If you’re a white middle class student, please stop talking like a roadman
It’s just embarrassing now
We’ve all met someone at uni who’s white, lives in Windsor, has their own horse and a villa in the South of France to boot, yet uses words like “wagwan” or “gyaldem” on the reg. You’re not a big man from South London, your name is Harry or Hettie or Harriet or something of that ilk and you just got a little too emotionally attached to Top Boy and love that “road” aesthetic for clout.
Seeing a group of white middle-class people using words like, “endz” or “bruv” will never cease to make a Black person even slightly uncomfortable, so here we are, asking you to cut it the fuck out.
But why shouldn’t I say stuff like wagwan if I’m white?
These words were not made for you, and you likely aren’t even aware of the history behind most of them. Many of these words like “wagwan” are slangs derived from Caribbean pidgin dialects like patois, spoken within black communities here in the UK. If you’re feeling a little called out right now then maybe it’s time to think how you make Black people feel when you talk as if you’ve had to deal with “the struggle” when all you did is watch Attack The Block when you were 16 and think your area is “a bit rough”.
The issue with being a privileged white person using the language of a marginalised group is directly related to power. If you know that you are largely immune to the negative social tags that come with being non-white or working class then you must be aware that using these terms is problematic. You get to use them without anyone doubting your intelligence, your employability or your background. You’re using these words for the clout while ignoring the struggle faced by the groups that started them. You can’t say “wagwan” and exploit this culture while the importance of black lives up is still up for debate. It’s harmful.
The word “gyaldem”, for example, is from Caribbean creole used to refer to a group of girls and has been since incorporated with black communities in the UK through the creation of “mandem”. White middle-class people using these terms, trying to co-opt black culture for clout, is ignorant. Especially when you remain silent when innocent black people are being killed.
It’s embarrassing to watch white people use these words
When you speak like this in front of us, it’s really off putting. Surely there are other ways you can talk to Black people without automatically assuming all we can understand is slang words. Just because I can understand what it means doesn’t mean I can’t engage in a conversation without having to use it. It’s reductive and your prejudice is made clear when you do it.
Being from a white, middle-class background you have the utmost amount of white privilege and have likely never had to experience “the struggle” of being a Black person in the UK and having to work a lot harder than Erin from Bath just to get into a Russell Group uni her dad probably already works at. Don’t cherry-pick trendy elements of marginalised communities while also ridiculing them or failing to be aware of their histories and contexts. It’s clear when this is done and it’s tacky.

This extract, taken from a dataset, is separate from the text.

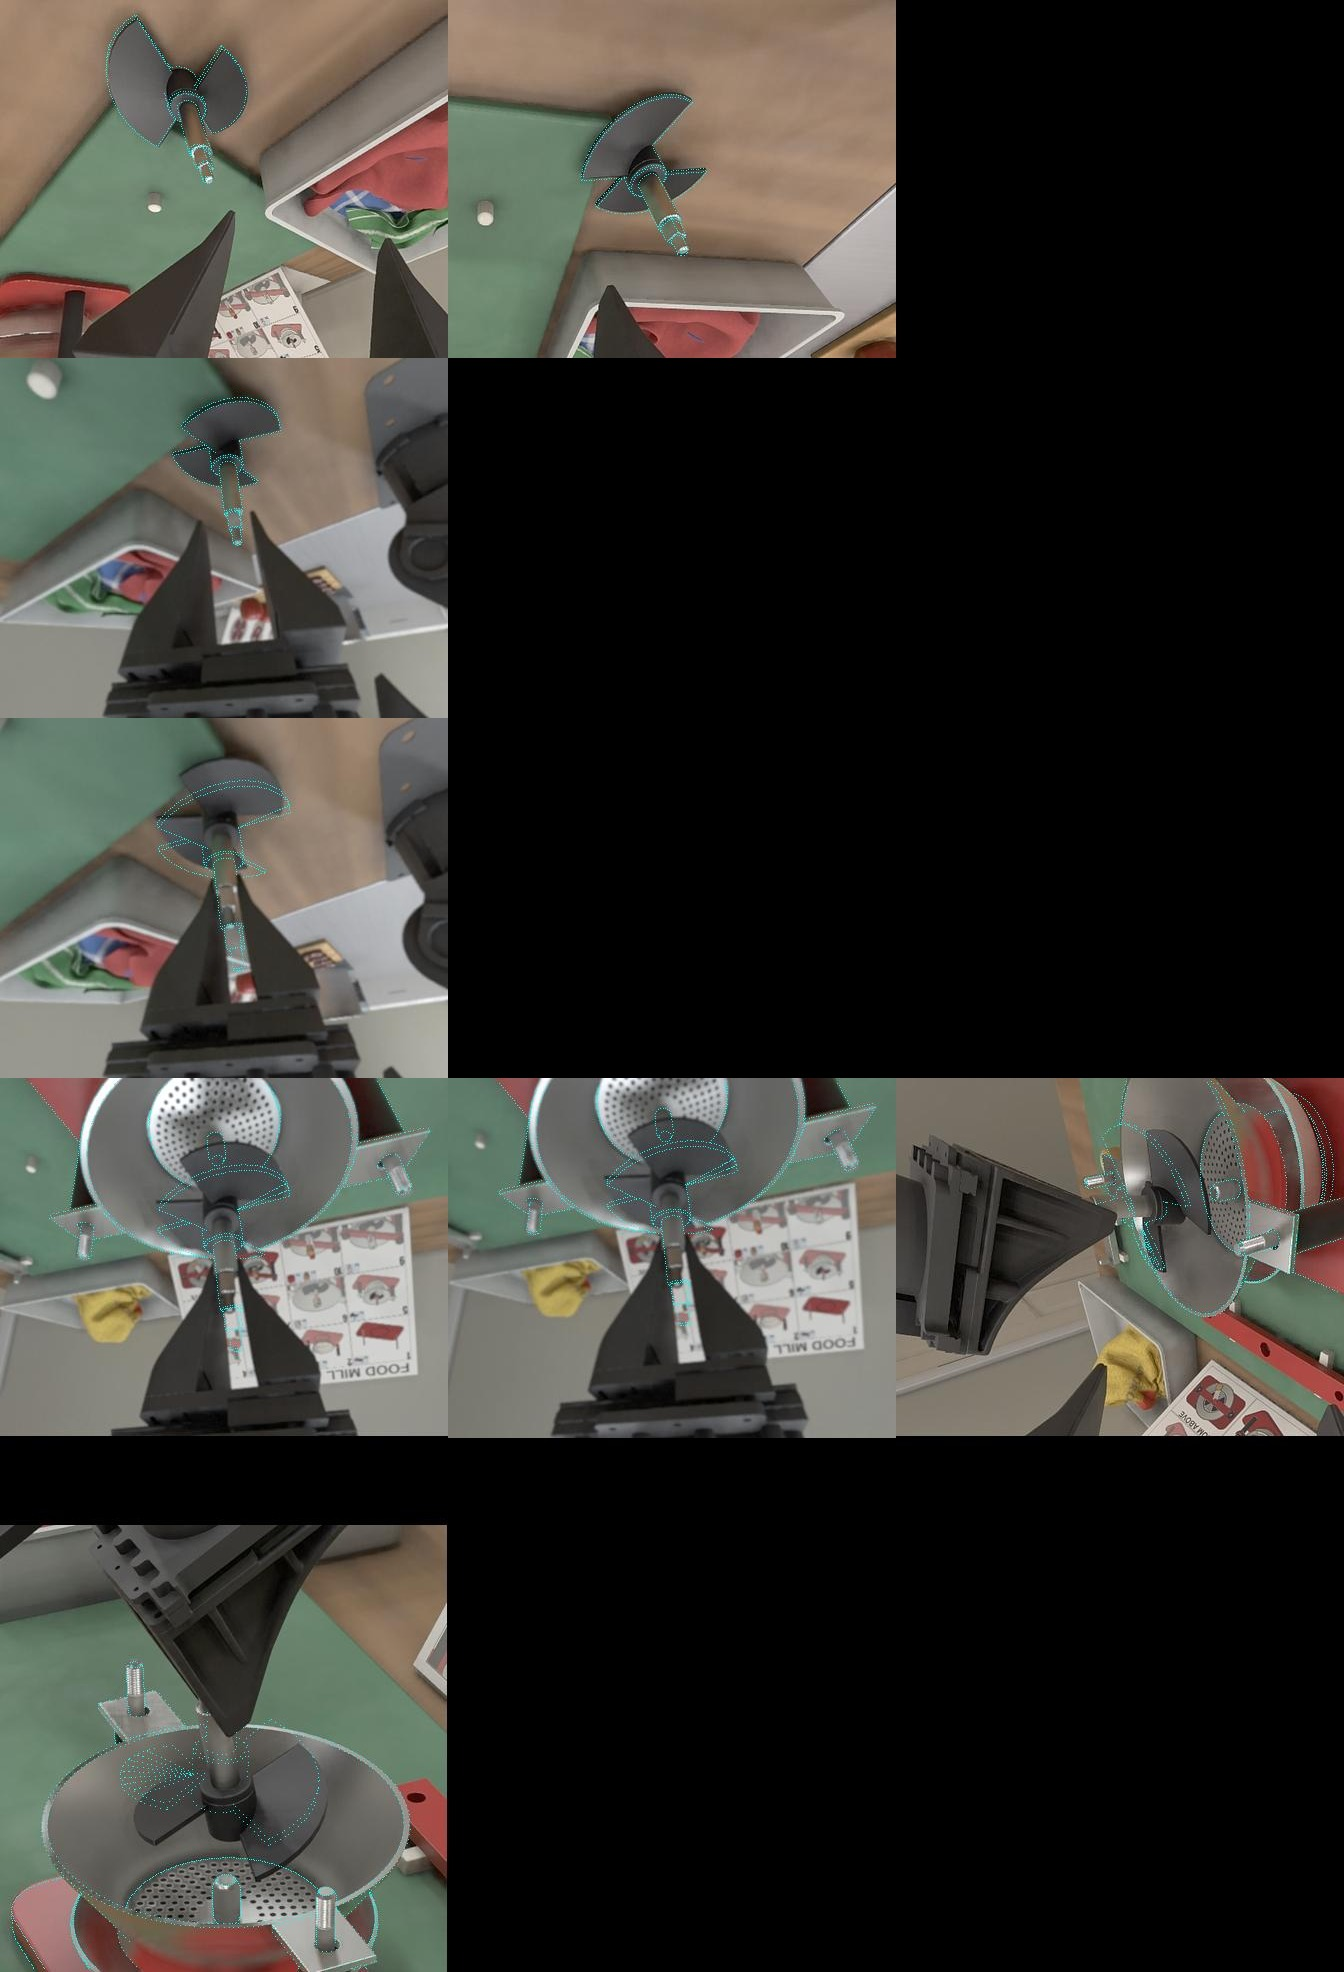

Co-opting the language of marginalised groups is always problematic because you lack the experiences those words are built on. I feel uncomfortable when I observe wealthy white individuals say “rah” and “wagwan” because it has the impact of reducing a culture to a personality trait.
More often than not, these are the same individuals that question the academic and intellectual competence of the black people they interact with.
White middle-class students attend unis and poke fun at working-class and BAME students for their backgrounds because it is very different from theirs. Then they adopt their speaking patterns and dress sense when it becomes trendy. It’s a double edged sword.
Frowning on other people’s backgrounds doesn’t make you “cool”, it just makes you look like a snob. Trying to co-opt working class culture for clout by wearing vintage Adidas from UO and hoops and attending “chav” socials for a laugh is gross and you should stop. Despite it seeming like “a bit of fun”, making jokes about people’s backgrounds makes you the worse person.
Despite thinking these cultures are on-trend, your lack of respect for people who are or were once oppressed is incredibly rude to think it’s now considered cool to look down on people who are of a lower social class to yourself.
there is something about southern, white, middle-class students coming up to northern universities and calling predominantly working class, immigrant and black and ethnic minority areas ‘shitholes’ ‘scummy’ and ‘rough’ that will never sit right with me
— jacob (@jac0bblakman) June 19, 2020
‘Roadman’ itself has racist connotations you need to be aware of
If you refer to black youths in tracksuits as “roadmen”, even if you secretly aspire to be like them, then I think it’s time you check your privilege. The term roadman has negative connotations towards black youths as many people automatically jump to the assumption of a drug dealer or being anti-social. After all, that’s the stereotype drawn upon in middle and upper-class societies of those from underprivileged backgrounds.
White boys need to stop acting like it’s an aspirational term because you are probably less likely to be stopped and searched because of walking down the street in a tracksuit. Claiming that you’re from “endz” because you think your area is a bit rough, so you behave in a certain manner is again very harmful to Black people and those of a lower socio-economic background. What you see as “endz” and “the ghetto” is what has been gentrified by the government.
Basically just watch what comes out of your mouth, ‘cos you’re not Stormzy and your mum’s probably calling you for dinner. (It’s cottage pie tonight).